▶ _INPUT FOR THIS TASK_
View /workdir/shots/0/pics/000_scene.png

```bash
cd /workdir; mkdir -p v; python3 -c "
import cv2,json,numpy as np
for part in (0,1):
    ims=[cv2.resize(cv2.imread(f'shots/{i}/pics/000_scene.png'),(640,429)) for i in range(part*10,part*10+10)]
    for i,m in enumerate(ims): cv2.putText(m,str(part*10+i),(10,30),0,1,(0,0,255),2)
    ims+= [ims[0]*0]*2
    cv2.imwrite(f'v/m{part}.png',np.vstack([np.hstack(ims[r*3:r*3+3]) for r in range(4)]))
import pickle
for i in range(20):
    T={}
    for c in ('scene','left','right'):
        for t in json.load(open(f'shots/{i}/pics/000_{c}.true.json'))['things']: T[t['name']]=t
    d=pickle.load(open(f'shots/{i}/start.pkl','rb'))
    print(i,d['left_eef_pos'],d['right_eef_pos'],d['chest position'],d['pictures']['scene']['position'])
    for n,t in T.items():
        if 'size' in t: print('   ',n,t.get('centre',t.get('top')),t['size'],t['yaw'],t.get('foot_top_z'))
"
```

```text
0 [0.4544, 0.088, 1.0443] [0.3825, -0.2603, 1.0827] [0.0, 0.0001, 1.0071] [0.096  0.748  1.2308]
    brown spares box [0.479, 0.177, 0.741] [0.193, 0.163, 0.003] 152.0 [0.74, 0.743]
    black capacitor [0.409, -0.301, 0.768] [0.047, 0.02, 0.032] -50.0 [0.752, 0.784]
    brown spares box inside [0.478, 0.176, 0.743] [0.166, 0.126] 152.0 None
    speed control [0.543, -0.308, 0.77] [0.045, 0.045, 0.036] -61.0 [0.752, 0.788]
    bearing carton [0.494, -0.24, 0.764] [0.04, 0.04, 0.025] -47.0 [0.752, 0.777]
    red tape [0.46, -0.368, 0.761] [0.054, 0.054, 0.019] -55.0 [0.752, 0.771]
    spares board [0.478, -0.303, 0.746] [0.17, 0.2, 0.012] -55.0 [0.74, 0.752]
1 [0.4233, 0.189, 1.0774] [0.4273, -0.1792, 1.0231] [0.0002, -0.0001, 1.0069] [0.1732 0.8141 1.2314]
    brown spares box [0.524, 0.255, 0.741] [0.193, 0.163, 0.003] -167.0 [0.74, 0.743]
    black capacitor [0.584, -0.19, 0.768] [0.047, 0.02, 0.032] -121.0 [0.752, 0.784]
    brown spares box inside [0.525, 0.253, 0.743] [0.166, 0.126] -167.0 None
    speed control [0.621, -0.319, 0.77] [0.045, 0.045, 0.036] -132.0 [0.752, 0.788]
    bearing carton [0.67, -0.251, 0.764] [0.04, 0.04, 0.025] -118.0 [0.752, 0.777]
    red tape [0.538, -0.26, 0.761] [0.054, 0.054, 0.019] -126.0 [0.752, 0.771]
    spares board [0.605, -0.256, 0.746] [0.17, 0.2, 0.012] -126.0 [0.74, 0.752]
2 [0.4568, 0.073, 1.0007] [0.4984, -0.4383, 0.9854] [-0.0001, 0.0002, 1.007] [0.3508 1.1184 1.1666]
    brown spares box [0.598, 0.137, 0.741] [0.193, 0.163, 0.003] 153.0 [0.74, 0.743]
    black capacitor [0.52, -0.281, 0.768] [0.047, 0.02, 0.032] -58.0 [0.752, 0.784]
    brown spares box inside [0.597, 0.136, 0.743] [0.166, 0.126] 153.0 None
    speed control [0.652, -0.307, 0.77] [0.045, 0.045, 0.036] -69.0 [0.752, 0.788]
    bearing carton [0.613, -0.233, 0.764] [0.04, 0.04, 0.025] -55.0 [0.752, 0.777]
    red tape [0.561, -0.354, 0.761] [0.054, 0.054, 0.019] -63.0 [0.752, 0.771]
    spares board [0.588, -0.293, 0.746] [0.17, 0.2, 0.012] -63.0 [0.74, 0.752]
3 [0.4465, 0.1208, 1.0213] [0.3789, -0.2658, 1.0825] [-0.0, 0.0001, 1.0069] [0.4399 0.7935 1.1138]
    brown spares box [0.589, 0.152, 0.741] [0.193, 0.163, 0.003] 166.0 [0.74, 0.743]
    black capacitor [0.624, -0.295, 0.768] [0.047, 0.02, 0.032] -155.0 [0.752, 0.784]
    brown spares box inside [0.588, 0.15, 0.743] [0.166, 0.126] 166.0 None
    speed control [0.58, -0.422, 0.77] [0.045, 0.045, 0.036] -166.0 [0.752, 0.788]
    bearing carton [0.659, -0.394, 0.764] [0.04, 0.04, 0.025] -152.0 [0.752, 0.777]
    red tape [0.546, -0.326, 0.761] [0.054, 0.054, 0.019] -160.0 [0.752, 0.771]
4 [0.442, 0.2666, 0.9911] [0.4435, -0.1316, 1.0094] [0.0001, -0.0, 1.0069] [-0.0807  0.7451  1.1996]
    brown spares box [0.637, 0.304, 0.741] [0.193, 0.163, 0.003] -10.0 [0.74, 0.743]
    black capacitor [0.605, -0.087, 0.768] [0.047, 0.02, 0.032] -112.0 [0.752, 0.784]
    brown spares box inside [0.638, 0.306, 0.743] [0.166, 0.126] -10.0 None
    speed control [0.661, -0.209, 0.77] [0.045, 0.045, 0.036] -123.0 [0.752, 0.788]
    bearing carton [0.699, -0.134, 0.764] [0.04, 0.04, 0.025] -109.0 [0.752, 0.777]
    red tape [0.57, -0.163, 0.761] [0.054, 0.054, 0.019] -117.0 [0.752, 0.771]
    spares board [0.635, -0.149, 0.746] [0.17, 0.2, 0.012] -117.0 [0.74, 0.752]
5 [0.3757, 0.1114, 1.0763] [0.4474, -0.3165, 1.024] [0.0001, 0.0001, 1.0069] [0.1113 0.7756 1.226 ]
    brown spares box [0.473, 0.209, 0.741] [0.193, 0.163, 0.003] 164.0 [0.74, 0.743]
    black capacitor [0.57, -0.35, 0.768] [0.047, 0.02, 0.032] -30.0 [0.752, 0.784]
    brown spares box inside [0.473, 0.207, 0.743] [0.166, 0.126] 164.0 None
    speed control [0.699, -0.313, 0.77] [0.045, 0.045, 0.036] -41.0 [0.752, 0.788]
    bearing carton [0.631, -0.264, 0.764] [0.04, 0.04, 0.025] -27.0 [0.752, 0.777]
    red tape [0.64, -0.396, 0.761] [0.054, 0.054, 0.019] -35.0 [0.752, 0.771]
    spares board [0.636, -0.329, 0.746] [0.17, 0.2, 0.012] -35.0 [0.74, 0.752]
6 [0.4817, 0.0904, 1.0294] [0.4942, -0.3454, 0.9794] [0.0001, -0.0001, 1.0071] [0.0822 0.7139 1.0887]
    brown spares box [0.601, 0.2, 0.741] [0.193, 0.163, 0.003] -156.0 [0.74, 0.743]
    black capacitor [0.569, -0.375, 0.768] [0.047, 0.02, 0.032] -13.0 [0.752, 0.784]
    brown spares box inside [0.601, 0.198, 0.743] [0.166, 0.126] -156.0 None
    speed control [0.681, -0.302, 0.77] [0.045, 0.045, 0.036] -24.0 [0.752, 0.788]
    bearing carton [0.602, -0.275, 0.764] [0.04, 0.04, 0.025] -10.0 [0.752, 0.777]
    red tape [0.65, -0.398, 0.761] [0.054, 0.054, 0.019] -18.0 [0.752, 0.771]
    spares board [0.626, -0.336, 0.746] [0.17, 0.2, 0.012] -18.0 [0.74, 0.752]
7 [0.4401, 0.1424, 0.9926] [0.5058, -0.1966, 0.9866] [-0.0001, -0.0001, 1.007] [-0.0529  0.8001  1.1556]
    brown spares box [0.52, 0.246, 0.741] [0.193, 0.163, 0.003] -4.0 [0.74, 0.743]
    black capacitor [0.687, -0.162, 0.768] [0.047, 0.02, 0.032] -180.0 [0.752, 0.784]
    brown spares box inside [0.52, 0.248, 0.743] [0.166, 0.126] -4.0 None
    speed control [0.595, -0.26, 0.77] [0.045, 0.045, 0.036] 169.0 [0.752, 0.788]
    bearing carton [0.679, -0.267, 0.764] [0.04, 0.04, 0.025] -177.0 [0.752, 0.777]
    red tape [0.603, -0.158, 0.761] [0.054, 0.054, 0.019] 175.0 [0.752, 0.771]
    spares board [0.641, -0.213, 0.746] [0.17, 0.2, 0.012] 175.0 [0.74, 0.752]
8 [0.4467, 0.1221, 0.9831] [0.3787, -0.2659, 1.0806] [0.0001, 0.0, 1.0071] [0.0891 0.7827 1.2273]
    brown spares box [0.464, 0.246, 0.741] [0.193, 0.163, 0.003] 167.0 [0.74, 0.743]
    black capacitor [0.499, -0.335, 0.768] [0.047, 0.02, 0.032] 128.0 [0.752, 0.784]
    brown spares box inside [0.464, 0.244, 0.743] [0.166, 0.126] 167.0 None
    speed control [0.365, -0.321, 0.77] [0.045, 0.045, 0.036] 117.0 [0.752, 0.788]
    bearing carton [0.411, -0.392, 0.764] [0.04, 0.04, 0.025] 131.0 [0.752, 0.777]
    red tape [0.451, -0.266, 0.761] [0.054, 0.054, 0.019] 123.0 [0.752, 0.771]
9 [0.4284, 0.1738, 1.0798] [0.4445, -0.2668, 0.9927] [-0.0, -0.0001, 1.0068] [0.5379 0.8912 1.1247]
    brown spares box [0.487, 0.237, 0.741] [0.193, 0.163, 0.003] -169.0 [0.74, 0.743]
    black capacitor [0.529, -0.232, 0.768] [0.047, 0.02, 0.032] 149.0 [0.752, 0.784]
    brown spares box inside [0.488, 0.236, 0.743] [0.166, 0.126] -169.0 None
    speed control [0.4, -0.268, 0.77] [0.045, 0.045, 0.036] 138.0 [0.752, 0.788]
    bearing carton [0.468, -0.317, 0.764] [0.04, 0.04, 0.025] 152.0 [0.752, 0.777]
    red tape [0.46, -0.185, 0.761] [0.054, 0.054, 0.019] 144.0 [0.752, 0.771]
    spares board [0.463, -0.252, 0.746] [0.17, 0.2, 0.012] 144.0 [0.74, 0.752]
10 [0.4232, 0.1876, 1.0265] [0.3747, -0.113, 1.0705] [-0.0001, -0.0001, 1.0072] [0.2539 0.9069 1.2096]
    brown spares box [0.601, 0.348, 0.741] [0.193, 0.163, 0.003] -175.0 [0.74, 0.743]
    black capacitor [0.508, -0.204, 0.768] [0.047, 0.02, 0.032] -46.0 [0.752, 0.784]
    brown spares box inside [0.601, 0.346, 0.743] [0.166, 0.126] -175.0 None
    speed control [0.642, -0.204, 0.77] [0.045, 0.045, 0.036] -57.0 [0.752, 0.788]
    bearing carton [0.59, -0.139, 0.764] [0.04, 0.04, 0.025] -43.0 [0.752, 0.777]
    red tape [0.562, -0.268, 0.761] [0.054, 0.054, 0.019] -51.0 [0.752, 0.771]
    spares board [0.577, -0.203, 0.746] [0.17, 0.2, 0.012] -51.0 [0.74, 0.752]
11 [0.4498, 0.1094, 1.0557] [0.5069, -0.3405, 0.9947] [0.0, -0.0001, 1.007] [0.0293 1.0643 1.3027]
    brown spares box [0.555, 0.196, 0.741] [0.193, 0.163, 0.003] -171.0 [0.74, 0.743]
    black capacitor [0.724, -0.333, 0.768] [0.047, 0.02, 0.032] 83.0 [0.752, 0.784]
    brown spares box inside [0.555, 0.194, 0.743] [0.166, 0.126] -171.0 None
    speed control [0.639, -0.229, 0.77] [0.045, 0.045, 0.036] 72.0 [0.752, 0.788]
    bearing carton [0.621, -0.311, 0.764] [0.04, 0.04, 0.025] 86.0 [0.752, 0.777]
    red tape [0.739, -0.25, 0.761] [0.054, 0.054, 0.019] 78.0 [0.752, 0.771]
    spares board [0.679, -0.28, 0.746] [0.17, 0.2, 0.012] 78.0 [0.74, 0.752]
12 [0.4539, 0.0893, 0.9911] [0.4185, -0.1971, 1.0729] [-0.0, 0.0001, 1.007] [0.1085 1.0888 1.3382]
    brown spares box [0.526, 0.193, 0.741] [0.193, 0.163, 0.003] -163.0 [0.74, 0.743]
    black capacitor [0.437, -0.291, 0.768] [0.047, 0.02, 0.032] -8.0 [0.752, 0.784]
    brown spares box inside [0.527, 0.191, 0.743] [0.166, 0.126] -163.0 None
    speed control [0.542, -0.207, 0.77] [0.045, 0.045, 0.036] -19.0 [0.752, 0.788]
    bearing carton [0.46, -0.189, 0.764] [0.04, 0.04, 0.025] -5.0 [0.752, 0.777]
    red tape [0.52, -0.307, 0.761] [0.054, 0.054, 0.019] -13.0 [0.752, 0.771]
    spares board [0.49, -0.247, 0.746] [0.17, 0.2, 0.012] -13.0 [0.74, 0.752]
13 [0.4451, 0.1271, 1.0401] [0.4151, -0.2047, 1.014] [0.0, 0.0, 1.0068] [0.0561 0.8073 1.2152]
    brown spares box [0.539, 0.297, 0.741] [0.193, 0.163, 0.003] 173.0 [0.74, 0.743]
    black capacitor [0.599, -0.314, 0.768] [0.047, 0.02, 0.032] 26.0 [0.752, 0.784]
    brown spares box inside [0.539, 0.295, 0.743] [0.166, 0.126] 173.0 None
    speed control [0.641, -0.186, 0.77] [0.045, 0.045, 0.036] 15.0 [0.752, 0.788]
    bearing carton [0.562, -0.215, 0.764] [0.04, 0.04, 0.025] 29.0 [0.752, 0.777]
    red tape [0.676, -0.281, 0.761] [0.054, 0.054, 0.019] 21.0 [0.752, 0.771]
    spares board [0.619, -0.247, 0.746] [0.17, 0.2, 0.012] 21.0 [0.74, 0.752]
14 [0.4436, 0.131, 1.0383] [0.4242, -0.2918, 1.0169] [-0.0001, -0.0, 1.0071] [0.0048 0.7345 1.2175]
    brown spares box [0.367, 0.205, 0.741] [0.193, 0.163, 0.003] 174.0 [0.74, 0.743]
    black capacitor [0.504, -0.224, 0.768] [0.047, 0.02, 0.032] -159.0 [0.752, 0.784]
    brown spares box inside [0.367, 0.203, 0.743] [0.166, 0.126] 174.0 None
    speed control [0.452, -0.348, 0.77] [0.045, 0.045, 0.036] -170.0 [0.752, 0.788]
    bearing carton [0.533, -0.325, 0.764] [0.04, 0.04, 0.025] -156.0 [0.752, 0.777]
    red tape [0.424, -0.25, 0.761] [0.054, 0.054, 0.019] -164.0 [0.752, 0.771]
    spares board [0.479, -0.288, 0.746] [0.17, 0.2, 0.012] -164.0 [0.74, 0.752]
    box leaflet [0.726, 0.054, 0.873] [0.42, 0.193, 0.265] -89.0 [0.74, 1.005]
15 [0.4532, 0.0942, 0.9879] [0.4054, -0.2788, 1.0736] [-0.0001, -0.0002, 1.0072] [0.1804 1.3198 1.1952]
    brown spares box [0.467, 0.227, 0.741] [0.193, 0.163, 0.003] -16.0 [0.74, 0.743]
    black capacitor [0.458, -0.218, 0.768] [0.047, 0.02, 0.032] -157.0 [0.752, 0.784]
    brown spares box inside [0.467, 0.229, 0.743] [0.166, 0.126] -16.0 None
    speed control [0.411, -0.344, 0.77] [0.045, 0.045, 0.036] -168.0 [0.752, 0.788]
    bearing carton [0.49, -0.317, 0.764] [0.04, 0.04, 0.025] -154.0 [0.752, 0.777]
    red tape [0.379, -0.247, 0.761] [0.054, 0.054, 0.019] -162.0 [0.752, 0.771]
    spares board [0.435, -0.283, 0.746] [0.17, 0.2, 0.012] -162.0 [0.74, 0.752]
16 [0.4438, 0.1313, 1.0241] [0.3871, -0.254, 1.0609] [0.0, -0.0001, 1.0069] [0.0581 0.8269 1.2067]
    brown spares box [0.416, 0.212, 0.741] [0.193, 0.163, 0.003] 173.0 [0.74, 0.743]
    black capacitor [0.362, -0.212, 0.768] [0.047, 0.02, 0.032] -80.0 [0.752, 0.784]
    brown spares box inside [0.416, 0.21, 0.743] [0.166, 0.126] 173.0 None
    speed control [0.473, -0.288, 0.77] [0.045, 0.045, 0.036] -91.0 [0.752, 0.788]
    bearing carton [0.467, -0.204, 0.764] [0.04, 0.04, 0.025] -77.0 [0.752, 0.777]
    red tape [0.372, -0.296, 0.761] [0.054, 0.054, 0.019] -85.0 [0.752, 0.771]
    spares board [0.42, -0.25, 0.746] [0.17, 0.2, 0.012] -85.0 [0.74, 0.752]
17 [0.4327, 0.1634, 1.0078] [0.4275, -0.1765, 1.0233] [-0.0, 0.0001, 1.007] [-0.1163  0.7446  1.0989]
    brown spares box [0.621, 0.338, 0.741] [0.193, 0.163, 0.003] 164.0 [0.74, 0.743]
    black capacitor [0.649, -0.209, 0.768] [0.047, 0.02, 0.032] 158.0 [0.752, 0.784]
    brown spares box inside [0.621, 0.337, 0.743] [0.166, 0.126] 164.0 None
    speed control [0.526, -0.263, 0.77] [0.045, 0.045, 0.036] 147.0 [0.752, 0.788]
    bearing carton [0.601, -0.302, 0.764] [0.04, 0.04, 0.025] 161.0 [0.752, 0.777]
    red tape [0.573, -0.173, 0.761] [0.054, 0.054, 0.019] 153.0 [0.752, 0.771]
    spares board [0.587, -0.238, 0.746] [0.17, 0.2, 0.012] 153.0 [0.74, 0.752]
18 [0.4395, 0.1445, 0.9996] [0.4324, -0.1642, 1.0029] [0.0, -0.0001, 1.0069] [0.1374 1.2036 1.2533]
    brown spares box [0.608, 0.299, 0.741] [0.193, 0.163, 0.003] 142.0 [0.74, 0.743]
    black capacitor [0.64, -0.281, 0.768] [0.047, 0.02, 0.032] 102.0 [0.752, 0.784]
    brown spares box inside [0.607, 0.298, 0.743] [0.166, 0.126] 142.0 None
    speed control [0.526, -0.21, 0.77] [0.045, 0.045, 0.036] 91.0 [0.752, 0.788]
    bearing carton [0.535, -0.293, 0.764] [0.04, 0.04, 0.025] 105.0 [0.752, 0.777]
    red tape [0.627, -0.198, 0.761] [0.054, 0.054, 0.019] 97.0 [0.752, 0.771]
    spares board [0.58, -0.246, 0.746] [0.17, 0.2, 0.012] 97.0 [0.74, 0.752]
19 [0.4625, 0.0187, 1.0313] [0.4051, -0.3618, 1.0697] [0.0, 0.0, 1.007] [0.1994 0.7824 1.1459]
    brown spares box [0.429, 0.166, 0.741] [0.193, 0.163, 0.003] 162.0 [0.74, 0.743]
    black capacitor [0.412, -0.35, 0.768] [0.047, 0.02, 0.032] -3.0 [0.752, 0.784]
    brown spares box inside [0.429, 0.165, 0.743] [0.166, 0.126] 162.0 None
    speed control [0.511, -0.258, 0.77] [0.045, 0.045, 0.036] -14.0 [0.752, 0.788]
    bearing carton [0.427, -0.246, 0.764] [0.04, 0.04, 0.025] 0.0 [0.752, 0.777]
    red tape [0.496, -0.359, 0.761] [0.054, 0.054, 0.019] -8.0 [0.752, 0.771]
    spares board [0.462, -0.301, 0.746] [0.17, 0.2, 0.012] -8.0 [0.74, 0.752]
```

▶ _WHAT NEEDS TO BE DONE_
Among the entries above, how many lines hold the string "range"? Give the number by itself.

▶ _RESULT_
3